# How do you evaluate sin^-1(-sqrt3/2) without a calculator?

-60°
A right-angled triangle with hypotenuse $1$ and one side $\frac{\sqrt{3}}{2}$ has the third side of length $\frac{1}{4}$ by Pythagoras. Draw a unit circle centred on the origin $O$ and sketch a regular hexagon in it, with vertices $\left(1 , 0\right)$, $\left(\frac{1}{2} , \frac{\sqrt{3}}{2}\right)$, $\left(- \frac{1}{2} , \frac{\sqrt{3}}{2}\right)$, $\left(- 1 , 0\right)$, $\left(- \frac{1}{2} , - \frac{\sqrt{3}}{2}\right)$, $\left(\frac{1}{2} , - \frac{\sqrt{3}}{2}\right)$. Let $P$ the last vertex in this list and let $N$ be the foot of the perpendicular from $P$ to the $x$-axis.

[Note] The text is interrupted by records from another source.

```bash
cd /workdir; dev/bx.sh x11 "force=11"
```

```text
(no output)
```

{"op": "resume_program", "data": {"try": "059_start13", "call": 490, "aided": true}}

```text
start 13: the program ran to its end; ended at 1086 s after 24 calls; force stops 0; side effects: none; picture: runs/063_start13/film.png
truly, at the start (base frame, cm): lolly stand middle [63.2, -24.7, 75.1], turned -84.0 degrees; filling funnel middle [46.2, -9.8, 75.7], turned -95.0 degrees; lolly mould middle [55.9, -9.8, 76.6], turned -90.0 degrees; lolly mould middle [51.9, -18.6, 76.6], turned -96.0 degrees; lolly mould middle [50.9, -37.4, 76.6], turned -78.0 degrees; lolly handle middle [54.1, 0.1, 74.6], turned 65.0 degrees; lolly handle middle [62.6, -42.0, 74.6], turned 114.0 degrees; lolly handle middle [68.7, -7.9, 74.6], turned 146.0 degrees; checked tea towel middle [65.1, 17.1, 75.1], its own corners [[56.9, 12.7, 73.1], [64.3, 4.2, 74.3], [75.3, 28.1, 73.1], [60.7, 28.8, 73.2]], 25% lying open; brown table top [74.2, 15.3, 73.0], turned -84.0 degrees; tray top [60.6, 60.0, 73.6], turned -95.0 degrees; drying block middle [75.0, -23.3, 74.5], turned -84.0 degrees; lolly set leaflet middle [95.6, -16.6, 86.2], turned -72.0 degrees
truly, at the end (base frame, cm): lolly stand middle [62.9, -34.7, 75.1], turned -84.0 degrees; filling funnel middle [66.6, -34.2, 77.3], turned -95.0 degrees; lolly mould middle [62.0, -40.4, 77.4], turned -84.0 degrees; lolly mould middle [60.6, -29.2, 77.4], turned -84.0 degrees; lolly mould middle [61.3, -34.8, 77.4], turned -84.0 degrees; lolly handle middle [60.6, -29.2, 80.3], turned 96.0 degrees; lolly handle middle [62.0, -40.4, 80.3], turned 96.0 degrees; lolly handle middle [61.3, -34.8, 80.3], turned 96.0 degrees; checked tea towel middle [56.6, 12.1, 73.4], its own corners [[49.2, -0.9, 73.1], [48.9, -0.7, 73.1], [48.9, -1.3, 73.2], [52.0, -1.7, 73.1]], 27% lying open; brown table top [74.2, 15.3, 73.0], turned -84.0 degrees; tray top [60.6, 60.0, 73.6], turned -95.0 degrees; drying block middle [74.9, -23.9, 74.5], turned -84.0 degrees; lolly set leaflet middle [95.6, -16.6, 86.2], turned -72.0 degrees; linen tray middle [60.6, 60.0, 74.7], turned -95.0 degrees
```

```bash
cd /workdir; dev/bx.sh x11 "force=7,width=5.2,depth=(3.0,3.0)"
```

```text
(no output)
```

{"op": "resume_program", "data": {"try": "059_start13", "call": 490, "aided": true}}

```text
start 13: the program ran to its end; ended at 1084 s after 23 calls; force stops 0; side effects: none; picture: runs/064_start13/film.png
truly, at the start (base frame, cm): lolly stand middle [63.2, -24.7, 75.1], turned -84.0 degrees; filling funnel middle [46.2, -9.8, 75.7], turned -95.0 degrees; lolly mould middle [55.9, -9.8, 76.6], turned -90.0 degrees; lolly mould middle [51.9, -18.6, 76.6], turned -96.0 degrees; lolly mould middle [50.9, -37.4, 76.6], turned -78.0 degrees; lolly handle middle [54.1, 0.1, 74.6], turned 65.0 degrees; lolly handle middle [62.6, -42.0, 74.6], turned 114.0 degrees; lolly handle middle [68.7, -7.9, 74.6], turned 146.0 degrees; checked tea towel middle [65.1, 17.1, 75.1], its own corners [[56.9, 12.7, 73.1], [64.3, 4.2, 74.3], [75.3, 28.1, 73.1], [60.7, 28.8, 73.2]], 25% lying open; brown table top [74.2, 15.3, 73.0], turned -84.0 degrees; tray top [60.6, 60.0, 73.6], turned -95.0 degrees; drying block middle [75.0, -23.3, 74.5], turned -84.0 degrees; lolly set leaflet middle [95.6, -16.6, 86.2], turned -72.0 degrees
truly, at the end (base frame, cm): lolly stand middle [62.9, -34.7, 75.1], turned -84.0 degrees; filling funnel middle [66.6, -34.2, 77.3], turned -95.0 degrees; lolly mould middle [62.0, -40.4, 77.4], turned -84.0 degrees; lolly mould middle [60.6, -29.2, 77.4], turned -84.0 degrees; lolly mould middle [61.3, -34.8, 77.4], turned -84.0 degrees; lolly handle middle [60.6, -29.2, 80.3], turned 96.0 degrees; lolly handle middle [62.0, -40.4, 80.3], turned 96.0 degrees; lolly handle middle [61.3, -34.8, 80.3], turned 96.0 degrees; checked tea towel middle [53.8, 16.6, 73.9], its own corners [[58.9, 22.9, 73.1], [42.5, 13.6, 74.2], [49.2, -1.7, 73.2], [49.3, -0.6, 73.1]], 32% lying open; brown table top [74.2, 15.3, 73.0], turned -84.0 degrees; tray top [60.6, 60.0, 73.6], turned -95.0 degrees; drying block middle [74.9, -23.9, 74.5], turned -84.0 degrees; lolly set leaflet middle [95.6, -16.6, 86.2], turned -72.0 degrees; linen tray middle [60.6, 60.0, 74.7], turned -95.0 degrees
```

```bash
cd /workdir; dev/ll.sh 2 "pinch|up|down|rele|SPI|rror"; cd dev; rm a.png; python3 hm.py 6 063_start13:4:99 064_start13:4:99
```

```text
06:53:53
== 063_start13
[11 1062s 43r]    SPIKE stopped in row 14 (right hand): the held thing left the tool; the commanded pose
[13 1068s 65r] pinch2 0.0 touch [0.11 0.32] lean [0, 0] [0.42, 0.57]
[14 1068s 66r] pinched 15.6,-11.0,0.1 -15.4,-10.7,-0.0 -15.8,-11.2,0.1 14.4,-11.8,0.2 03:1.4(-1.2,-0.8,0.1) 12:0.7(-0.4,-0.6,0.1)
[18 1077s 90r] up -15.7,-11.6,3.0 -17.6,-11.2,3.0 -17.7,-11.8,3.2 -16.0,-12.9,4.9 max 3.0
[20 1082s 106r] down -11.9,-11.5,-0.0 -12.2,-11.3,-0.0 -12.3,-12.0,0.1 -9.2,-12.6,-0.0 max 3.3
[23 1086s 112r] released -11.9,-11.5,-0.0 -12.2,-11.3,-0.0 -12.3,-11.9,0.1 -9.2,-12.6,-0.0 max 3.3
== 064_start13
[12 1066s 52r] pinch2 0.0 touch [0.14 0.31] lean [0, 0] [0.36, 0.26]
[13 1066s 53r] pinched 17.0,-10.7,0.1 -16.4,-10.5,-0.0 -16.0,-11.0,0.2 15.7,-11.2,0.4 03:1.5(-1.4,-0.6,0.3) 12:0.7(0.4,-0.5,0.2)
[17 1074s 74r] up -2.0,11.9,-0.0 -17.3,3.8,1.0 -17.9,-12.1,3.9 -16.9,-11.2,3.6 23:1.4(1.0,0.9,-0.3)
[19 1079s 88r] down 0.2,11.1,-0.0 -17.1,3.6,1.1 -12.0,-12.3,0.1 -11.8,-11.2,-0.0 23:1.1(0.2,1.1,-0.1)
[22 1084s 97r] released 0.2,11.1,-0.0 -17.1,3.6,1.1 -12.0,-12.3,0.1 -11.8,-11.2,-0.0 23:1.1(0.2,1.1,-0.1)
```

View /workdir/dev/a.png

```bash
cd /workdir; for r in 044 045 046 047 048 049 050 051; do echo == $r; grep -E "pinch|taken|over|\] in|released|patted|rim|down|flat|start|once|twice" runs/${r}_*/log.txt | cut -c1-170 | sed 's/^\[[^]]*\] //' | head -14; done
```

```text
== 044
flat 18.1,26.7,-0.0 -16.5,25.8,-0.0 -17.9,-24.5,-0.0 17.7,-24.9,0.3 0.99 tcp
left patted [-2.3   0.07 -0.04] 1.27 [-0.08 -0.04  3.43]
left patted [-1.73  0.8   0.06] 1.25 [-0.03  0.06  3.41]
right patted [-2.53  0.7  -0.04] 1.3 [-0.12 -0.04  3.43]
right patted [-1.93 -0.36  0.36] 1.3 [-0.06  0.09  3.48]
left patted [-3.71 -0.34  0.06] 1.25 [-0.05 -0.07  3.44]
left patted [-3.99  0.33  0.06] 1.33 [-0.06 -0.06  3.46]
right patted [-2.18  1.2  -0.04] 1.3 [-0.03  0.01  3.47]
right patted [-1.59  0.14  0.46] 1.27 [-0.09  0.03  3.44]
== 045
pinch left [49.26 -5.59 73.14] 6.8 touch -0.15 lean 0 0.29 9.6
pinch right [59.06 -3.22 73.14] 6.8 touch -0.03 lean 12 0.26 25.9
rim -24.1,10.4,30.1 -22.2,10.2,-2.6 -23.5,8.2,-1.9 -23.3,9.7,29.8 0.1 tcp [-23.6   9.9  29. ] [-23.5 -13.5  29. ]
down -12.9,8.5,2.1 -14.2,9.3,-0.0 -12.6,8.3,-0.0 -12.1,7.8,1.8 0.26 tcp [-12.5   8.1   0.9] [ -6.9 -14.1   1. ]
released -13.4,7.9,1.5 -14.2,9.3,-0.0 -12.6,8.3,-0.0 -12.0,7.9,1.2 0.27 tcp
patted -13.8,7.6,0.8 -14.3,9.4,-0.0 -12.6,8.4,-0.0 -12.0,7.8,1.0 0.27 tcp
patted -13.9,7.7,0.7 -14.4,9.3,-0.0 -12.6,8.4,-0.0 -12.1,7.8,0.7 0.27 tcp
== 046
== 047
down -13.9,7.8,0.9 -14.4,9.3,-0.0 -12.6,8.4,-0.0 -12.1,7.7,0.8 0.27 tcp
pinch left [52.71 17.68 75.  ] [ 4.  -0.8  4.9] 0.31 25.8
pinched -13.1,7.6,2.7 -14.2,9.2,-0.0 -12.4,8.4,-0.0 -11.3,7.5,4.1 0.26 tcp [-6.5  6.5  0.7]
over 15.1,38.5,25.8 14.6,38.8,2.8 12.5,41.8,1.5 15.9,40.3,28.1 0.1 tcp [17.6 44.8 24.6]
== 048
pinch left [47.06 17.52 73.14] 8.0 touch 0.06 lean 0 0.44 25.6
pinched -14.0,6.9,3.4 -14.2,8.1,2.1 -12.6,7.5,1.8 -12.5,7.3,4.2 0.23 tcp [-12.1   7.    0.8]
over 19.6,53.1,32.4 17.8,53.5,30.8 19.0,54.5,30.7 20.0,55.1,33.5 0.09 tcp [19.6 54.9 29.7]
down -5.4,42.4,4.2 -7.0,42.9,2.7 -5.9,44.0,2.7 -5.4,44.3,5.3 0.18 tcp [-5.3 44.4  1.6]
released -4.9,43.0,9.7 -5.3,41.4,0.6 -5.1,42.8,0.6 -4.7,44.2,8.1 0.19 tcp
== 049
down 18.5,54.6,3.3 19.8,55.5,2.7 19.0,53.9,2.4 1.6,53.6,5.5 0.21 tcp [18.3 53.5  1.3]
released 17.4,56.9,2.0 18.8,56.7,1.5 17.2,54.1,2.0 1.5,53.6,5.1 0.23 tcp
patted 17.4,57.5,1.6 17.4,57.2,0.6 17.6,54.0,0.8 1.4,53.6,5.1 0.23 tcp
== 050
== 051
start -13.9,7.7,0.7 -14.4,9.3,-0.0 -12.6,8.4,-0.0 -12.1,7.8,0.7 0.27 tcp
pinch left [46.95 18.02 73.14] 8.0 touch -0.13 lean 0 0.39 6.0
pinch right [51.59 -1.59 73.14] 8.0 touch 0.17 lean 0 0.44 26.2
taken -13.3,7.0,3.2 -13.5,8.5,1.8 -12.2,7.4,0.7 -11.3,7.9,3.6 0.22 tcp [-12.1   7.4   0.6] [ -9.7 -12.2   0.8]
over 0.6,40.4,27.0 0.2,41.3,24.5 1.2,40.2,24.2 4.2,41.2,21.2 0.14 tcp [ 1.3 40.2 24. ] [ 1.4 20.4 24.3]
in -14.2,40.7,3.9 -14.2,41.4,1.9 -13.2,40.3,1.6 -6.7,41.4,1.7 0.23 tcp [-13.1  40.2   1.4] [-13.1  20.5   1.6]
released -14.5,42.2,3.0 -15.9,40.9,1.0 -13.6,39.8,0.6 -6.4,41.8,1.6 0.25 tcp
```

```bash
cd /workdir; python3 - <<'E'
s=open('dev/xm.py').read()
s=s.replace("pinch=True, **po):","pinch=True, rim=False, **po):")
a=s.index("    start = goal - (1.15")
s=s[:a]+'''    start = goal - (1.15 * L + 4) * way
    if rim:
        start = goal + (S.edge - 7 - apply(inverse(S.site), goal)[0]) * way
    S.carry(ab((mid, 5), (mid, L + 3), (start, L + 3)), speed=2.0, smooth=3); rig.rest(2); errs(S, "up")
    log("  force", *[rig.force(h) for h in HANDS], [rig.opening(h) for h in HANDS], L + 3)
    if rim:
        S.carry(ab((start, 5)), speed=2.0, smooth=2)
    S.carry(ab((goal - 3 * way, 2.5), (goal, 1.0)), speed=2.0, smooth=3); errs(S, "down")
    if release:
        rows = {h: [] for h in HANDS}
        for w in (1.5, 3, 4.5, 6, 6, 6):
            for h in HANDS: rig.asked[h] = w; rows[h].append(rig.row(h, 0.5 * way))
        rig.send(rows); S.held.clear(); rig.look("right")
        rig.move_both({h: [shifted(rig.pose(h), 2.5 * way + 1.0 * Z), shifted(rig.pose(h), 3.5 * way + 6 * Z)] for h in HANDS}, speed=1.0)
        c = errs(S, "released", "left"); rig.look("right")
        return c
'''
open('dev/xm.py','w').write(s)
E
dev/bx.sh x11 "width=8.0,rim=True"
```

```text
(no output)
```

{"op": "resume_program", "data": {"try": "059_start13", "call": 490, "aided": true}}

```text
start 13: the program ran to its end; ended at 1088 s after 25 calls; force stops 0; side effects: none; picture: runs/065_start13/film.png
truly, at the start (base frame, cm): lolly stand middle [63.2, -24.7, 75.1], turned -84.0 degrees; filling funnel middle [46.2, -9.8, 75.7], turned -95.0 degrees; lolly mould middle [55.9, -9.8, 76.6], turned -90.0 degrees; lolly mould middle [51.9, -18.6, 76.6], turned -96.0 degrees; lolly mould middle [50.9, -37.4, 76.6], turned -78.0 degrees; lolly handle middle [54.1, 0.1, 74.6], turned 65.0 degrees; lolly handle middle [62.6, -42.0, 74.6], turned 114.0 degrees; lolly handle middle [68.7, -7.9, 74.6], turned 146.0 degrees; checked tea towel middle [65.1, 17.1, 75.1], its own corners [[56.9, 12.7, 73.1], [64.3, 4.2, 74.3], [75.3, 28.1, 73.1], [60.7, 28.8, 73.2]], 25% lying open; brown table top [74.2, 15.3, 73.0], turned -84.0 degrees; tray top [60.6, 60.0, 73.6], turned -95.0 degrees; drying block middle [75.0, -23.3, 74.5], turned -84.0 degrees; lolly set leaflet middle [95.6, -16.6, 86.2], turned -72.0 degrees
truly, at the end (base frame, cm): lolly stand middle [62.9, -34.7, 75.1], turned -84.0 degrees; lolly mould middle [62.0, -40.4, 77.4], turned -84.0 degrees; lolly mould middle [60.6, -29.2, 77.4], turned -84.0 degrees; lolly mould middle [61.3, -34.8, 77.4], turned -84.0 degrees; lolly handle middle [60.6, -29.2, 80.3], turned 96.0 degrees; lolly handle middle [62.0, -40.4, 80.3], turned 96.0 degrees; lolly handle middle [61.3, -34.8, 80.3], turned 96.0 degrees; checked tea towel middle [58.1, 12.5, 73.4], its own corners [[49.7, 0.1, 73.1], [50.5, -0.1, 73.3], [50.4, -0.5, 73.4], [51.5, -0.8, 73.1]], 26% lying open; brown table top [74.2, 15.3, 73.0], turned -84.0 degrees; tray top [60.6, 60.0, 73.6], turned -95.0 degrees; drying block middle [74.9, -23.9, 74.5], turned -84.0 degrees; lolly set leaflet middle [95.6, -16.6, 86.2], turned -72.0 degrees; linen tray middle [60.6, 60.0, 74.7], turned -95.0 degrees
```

Then, disregarding signs, angle $\hat{P O N} = {\sin}^{-} 1 \left(\frac{\sqrt{3}}{2}\right)$. But clearly $\hat{P O N}$=360°/6 by symmetry.
Applying the definition of "principal value" of the inverse sin function (which requires the angle to be within the inclusive range +-90°) you get -60°#.